| In the interest of speed and timeliness, this story is fed directly from the Associated Press newswire and may contain spelling or grammatical errors. |
LOS ANGELES (AP) At first glance, the pieces of the recall puzzle don't seem to fit.
Gov. Gray Davis, a Mr. Rogers double but minus the charm, inspires little voter affection but wasn't caught with his hand in the till. And the budget problems here don't fully explain it; other states face their own red ink.
Still, come Tuesday, Davis could be the second U.S. governor recalled from office. (North Dakotans ousted Lynn Frazier in 1921.)
Spasms of discontent occur at regular intervals in the sometimes unsunny Golden State: The ``We're Mad as Hell State'' could be the license plate slogan.
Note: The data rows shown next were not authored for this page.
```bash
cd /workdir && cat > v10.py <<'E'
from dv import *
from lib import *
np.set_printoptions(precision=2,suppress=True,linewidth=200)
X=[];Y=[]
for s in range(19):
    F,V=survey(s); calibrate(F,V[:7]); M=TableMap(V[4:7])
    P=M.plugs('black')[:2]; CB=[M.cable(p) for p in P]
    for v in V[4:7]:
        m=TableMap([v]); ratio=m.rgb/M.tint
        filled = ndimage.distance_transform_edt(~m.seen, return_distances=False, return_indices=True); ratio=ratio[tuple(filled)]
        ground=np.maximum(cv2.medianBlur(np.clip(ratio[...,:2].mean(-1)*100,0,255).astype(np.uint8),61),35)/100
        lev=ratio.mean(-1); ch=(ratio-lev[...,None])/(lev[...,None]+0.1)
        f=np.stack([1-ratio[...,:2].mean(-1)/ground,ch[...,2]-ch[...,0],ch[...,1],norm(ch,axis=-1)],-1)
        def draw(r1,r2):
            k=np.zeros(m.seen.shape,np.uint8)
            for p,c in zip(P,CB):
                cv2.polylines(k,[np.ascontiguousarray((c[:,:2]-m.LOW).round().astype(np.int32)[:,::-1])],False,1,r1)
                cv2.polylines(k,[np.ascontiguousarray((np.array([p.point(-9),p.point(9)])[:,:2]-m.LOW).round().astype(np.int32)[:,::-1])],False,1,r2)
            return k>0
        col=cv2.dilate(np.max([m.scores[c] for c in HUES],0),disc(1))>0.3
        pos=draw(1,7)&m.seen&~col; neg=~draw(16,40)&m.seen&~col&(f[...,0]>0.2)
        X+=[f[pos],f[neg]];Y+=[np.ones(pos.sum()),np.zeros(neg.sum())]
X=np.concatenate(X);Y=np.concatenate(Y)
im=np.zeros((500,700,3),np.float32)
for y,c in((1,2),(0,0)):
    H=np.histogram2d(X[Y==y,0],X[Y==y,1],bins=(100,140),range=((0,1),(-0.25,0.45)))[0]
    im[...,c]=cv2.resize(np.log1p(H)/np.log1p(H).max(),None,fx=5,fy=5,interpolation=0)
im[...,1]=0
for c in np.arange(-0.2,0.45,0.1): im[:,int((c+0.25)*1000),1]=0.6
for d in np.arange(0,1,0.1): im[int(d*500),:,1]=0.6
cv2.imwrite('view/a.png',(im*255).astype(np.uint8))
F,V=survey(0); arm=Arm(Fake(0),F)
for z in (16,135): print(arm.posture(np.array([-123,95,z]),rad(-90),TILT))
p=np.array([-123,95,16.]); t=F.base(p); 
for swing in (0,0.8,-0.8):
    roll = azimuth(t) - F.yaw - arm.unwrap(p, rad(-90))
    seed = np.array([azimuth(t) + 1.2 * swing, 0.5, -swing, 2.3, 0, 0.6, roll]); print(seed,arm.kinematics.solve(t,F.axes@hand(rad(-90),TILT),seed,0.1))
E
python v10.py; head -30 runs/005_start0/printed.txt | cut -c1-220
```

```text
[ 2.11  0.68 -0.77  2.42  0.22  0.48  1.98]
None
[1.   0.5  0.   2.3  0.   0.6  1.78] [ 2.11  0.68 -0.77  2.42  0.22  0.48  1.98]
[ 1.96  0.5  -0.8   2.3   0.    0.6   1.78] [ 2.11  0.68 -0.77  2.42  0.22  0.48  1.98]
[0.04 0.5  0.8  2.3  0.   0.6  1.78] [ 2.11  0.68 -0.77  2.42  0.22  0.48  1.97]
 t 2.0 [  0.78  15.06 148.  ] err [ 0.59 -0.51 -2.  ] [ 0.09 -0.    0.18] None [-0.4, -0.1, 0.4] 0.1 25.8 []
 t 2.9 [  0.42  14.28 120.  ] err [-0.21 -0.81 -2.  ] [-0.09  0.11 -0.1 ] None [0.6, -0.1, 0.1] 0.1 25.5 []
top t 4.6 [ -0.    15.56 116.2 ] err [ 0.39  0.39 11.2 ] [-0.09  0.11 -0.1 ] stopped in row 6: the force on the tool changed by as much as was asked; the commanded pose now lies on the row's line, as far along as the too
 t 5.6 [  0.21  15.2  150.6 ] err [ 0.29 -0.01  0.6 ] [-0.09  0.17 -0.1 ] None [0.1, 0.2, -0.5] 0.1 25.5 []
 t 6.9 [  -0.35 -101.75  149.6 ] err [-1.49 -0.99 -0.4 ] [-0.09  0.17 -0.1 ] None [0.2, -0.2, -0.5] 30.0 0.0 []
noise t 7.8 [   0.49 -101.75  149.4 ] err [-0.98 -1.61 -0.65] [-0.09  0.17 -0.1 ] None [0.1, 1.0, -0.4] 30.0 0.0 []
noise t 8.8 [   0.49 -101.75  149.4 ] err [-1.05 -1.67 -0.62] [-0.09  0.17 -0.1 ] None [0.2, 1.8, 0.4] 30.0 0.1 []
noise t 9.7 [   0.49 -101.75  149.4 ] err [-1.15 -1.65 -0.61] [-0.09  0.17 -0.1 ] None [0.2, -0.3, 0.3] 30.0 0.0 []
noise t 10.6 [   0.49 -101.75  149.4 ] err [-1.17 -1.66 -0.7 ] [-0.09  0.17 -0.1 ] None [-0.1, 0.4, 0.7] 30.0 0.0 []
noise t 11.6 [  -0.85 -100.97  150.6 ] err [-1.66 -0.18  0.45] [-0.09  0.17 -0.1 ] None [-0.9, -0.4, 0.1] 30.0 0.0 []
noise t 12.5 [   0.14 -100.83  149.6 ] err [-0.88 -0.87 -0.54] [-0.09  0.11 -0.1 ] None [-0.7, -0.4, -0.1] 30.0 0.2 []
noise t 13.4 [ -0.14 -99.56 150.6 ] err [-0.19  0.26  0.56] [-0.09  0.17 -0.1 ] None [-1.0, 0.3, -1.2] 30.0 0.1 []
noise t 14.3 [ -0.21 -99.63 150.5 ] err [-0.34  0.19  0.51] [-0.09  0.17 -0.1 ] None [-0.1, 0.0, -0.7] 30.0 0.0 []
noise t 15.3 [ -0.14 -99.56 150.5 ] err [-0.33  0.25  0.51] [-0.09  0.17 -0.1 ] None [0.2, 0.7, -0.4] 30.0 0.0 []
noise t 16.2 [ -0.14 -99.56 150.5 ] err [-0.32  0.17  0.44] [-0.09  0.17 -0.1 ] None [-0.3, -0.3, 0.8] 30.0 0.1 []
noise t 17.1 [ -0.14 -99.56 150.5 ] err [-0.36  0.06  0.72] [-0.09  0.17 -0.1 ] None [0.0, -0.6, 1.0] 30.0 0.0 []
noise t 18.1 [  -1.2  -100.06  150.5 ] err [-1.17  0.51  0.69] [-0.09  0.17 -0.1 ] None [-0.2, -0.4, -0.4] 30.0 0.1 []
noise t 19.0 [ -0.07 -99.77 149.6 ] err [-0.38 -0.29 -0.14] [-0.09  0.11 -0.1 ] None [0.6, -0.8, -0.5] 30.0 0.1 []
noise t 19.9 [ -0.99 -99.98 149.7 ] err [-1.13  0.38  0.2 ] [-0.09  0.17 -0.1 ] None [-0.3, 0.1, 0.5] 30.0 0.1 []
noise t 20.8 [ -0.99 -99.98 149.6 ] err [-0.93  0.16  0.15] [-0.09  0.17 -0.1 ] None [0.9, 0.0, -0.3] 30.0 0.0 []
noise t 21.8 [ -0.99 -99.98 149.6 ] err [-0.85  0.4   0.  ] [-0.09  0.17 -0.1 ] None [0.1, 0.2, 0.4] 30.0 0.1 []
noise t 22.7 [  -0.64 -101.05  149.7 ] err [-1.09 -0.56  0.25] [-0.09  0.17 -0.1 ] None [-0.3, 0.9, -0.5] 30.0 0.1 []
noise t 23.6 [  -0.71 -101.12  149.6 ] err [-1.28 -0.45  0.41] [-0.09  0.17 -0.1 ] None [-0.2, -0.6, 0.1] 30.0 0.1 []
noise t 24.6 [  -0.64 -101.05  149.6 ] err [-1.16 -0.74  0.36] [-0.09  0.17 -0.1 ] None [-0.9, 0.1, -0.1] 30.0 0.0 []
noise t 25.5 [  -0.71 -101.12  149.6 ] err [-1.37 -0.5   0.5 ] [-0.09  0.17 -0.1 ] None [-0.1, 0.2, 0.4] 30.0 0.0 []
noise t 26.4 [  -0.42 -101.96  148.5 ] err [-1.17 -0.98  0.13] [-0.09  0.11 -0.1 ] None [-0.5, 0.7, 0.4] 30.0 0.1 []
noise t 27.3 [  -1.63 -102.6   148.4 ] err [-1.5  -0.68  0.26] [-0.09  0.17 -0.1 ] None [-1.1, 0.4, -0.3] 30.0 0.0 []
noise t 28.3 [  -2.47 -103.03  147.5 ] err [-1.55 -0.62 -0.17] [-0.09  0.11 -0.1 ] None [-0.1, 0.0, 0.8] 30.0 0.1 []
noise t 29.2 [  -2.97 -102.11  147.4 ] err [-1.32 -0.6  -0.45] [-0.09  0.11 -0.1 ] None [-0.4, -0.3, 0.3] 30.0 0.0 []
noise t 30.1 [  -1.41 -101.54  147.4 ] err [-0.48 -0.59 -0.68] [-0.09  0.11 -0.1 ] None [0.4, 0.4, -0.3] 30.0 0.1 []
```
From property tax revolts in the 1970s to state Supreme Court justice ousters in the '80s to term limits in the '90s, Californians have shown they can apply direct democracy as readily as sunblock.
For some, bouncing the governor would not be enough. ``I'd like to recall most of the Legislature,'' said Bruce Beasley, a businessman in Orange County.
But even this feisty tradition didn't prepare Californians and the nation for the dozens of candidates, thousands of jokes and millions of dollars that the trend-setting state has dished up this time around.
Arnold Schwarzenegger's candidacy pumped up the recall like a shot of steroids, helping create a convergence of celebrity and national politics. The contest has fed partisan anger, reviving memories of the contested Florida presidential election, and shaken up party loyalties.
Exciting times in California. Maybe the most ever? ``Outside the founding of the state itself, yes,'' said state librarian Kevin Starr, reaching deep into the mists of 1850.
And there is potential for the outcome to reverberate far beyond Tuesday's election and California's borders, in the 22 other states that have initiative, referendum or recall provisions.
``Hope so,'' Ted Costa, head of the People's Advocate taxpayers group that launched the recall movement, said with optimistic brevity as the vote neared.
Costa's quest, and the state's wild ride, began in February when People's Advocate announced the recall effort. ``We can't wait four years (for the next election). We have to get our financial house in order,'' he said.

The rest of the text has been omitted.